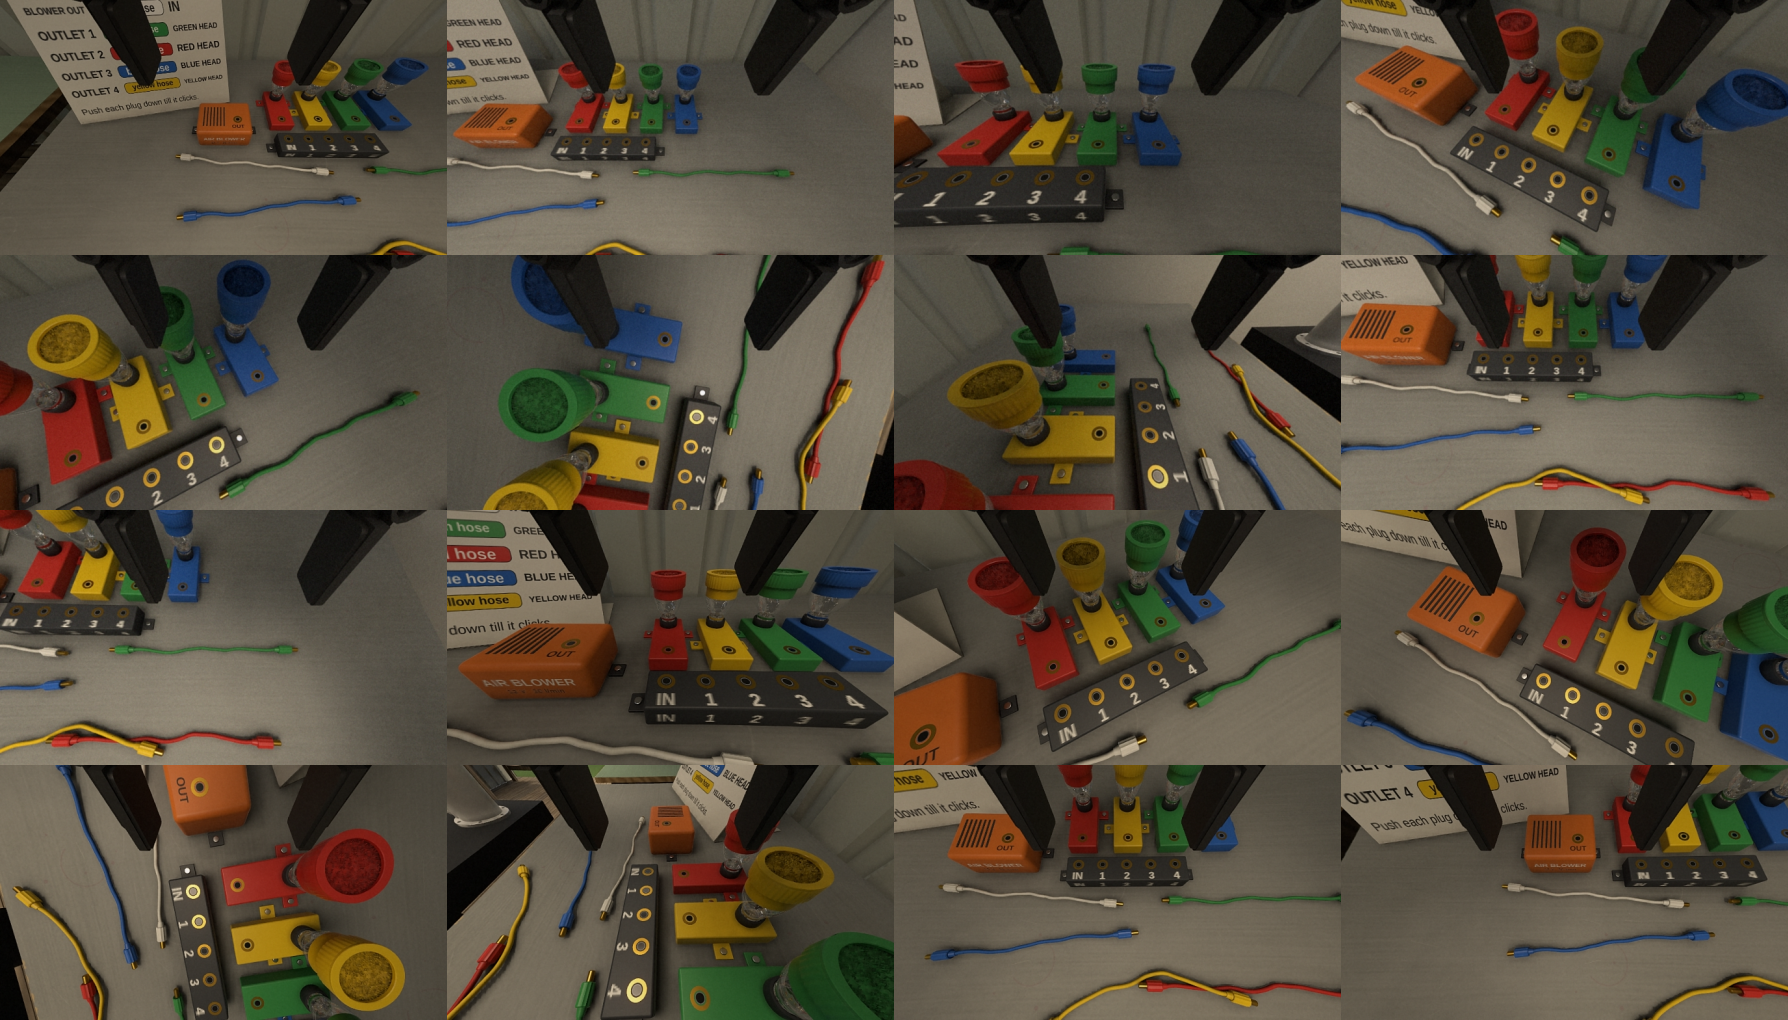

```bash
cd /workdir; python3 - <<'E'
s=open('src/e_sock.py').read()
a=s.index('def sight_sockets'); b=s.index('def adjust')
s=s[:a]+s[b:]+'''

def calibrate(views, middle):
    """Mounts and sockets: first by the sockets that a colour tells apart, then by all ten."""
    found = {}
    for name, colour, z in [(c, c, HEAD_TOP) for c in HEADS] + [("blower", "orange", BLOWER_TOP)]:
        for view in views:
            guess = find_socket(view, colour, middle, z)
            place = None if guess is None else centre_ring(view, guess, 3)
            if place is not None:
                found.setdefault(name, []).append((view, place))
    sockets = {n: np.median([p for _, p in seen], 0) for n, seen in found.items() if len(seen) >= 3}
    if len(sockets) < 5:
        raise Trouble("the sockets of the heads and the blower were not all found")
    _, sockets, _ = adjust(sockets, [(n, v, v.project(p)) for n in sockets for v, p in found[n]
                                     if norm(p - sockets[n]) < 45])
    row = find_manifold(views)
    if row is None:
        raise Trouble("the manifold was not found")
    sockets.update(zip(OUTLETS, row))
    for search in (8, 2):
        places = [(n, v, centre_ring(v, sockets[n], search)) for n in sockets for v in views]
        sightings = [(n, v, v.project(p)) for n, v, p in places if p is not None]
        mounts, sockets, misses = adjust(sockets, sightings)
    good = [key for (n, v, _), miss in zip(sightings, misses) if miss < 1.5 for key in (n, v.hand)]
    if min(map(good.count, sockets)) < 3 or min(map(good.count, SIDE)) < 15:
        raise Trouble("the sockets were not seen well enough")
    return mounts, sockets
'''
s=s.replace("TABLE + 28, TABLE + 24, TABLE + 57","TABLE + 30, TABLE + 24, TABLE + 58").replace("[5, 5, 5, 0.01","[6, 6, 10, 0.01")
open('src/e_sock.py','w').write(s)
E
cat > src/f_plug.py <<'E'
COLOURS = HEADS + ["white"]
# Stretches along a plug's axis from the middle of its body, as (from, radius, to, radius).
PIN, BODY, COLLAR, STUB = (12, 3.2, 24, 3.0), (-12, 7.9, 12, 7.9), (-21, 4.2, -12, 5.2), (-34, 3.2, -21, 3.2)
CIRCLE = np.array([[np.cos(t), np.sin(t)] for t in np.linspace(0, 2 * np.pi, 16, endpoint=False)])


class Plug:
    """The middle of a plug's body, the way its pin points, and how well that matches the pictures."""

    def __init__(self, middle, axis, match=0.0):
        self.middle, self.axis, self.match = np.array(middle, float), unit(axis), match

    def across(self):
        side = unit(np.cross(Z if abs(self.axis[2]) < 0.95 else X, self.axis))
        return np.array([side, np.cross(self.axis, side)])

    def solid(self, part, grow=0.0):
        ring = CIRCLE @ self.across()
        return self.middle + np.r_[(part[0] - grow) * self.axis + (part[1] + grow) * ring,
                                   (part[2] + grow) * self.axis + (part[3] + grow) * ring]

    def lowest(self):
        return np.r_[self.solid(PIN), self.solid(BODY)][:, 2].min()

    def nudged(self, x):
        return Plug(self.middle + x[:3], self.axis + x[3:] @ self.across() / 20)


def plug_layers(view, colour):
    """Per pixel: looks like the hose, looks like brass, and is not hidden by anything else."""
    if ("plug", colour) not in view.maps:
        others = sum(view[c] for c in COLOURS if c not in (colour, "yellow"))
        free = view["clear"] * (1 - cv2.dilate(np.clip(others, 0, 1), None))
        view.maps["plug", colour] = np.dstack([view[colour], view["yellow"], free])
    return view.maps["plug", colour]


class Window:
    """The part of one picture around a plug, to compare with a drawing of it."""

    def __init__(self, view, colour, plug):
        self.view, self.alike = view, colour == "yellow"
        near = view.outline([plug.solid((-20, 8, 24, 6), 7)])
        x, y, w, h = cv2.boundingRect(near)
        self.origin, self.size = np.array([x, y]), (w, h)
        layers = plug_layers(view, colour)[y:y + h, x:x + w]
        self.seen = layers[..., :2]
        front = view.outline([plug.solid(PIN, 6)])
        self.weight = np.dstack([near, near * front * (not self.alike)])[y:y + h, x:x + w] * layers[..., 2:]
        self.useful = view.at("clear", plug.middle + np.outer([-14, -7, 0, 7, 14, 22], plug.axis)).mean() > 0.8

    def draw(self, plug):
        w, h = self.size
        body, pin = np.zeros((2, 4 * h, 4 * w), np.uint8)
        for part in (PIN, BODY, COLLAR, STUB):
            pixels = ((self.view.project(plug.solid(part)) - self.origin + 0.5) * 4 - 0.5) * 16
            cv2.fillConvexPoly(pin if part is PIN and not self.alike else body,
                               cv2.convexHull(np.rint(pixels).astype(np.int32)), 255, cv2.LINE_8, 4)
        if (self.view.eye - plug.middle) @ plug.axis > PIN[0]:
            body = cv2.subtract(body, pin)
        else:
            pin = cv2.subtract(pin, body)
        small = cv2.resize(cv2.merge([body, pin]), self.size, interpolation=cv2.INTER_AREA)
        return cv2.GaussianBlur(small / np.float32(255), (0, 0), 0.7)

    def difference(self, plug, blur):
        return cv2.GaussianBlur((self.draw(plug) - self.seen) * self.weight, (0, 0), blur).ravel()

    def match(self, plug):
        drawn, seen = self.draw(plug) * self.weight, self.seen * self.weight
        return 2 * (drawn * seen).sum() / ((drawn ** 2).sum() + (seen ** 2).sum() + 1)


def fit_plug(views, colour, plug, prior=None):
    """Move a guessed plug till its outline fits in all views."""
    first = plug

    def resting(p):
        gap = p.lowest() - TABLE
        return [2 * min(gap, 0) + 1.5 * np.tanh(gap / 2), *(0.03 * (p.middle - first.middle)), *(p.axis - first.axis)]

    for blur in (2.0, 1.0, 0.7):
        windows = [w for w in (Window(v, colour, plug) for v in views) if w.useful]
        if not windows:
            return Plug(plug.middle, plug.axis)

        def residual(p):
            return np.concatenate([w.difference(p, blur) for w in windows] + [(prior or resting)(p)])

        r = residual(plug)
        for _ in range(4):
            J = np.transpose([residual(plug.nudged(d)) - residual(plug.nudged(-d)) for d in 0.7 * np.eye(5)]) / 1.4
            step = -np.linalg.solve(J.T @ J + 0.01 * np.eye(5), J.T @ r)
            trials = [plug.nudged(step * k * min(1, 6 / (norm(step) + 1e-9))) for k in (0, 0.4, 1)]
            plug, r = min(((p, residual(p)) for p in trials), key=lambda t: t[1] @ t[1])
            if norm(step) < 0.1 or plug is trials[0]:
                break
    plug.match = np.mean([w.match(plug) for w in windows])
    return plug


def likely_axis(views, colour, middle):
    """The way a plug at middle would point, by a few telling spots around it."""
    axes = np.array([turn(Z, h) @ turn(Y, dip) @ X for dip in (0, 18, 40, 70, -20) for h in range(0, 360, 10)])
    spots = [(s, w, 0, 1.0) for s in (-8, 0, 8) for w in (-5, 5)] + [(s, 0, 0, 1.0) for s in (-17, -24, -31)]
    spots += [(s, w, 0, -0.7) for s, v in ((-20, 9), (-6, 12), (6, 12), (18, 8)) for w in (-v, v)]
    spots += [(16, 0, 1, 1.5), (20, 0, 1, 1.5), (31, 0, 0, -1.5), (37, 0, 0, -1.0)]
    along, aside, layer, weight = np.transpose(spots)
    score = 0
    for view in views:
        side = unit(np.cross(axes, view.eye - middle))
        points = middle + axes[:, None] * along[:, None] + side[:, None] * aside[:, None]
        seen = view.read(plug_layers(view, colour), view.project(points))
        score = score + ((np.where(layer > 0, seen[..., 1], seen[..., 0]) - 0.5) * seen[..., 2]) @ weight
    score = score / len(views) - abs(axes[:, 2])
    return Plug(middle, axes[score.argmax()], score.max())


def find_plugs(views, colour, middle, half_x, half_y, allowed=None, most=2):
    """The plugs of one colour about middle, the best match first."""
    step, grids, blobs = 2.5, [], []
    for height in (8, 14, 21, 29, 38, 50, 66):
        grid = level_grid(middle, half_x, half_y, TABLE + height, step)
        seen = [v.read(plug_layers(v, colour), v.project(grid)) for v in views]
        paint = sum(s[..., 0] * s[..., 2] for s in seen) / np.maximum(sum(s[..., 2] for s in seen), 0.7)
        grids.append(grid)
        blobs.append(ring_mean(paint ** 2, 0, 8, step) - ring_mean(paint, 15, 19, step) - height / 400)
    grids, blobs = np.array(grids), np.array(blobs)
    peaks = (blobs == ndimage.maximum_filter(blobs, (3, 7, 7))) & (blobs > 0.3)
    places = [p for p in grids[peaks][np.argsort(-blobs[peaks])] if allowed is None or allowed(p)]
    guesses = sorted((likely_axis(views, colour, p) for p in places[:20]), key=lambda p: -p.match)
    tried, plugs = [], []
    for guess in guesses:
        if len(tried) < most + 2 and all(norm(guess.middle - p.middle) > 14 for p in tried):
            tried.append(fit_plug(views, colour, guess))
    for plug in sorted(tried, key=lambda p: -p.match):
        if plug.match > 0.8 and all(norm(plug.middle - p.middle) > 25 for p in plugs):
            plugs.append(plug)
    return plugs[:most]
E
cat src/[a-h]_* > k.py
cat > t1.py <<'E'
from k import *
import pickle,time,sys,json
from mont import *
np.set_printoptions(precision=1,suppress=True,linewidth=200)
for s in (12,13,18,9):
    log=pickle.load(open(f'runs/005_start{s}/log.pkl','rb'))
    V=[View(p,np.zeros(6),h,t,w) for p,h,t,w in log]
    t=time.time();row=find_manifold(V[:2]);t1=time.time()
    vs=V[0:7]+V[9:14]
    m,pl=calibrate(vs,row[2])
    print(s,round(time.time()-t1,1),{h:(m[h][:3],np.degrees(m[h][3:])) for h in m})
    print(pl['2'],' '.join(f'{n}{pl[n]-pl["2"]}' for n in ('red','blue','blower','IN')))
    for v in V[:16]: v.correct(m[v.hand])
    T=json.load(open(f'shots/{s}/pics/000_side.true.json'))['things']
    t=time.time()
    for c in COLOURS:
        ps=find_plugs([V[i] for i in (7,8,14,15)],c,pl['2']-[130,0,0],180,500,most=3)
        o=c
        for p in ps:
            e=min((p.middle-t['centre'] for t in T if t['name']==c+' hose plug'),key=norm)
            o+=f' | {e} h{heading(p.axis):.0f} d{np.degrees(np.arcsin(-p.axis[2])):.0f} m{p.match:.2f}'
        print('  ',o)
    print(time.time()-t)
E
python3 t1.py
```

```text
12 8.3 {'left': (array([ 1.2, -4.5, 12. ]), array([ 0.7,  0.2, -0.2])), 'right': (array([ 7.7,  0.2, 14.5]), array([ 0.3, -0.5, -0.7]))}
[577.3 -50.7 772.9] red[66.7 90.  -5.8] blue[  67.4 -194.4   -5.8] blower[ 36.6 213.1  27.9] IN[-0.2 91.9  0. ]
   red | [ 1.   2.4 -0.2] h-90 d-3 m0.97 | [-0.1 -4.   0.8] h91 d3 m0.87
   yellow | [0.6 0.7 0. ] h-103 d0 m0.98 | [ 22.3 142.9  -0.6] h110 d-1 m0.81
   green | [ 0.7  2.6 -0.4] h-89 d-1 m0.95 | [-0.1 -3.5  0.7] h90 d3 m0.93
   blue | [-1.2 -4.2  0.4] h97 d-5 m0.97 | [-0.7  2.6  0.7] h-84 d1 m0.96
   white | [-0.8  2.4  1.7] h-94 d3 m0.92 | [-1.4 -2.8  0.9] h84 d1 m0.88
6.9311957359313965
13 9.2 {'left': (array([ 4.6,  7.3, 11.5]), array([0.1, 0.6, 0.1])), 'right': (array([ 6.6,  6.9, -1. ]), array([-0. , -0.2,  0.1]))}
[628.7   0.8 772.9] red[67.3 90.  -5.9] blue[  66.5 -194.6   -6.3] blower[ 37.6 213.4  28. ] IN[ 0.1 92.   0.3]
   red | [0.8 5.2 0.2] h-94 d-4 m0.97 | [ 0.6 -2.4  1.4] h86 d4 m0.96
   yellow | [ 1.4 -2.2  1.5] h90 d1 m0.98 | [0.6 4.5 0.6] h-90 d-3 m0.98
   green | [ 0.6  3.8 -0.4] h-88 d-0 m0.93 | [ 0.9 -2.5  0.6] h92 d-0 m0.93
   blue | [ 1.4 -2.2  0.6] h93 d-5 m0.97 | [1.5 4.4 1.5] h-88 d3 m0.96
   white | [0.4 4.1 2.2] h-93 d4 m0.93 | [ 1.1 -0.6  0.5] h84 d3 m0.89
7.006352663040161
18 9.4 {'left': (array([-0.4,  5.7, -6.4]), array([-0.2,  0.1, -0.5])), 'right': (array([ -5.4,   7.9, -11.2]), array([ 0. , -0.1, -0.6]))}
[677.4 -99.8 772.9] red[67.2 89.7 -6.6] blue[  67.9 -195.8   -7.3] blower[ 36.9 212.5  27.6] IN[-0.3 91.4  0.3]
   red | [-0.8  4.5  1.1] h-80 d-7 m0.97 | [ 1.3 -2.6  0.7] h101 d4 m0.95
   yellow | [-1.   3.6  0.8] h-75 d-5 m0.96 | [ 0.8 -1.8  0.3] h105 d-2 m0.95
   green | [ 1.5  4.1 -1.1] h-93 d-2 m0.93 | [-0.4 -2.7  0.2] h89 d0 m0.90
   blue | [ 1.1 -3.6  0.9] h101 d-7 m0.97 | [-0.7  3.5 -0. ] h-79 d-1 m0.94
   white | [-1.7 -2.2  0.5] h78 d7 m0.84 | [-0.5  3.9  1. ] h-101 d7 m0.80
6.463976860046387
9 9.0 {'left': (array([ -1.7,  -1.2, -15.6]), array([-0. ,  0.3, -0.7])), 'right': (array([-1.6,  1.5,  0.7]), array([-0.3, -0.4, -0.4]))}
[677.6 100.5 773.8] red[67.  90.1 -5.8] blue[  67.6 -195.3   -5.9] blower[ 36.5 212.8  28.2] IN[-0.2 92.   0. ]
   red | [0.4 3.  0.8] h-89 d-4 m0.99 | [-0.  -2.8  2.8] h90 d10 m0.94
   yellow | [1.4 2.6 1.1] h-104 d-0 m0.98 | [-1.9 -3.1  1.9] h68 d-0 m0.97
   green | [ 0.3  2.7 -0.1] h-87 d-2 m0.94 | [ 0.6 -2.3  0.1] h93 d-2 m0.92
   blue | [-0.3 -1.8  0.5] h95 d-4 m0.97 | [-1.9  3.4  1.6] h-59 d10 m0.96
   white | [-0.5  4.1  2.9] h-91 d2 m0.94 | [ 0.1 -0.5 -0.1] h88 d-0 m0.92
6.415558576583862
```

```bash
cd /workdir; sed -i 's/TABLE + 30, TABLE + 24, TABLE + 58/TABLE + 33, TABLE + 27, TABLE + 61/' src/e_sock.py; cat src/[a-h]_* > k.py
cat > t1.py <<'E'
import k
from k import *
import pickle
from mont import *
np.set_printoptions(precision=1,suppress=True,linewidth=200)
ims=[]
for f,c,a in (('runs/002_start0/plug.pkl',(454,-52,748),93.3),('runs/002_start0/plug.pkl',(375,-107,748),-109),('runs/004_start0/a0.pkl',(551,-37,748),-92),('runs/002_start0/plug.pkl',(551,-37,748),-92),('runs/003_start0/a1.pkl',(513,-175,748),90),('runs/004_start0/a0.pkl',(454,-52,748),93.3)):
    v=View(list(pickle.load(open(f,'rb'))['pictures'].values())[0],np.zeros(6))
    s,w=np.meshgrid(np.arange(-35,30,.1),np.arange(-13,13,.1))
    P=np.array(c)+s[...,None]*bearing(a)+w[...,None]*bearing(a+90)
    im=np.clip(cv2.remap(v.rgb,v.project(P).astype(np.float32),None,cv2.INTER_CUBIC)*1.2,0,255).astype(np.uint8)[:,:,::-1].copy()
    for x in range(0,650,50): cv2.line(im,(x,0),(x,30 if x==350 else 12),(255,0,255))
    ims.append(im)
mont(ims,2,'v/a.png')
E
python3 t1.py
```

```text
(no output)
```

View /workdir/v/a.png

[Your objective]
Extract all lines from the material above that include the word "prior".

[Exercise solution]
def fit_plug(views, colour, plug, prior=None):
            return np.concatenate([w.difference(p, blur) for w in windows] + [(prior or resting)(p)])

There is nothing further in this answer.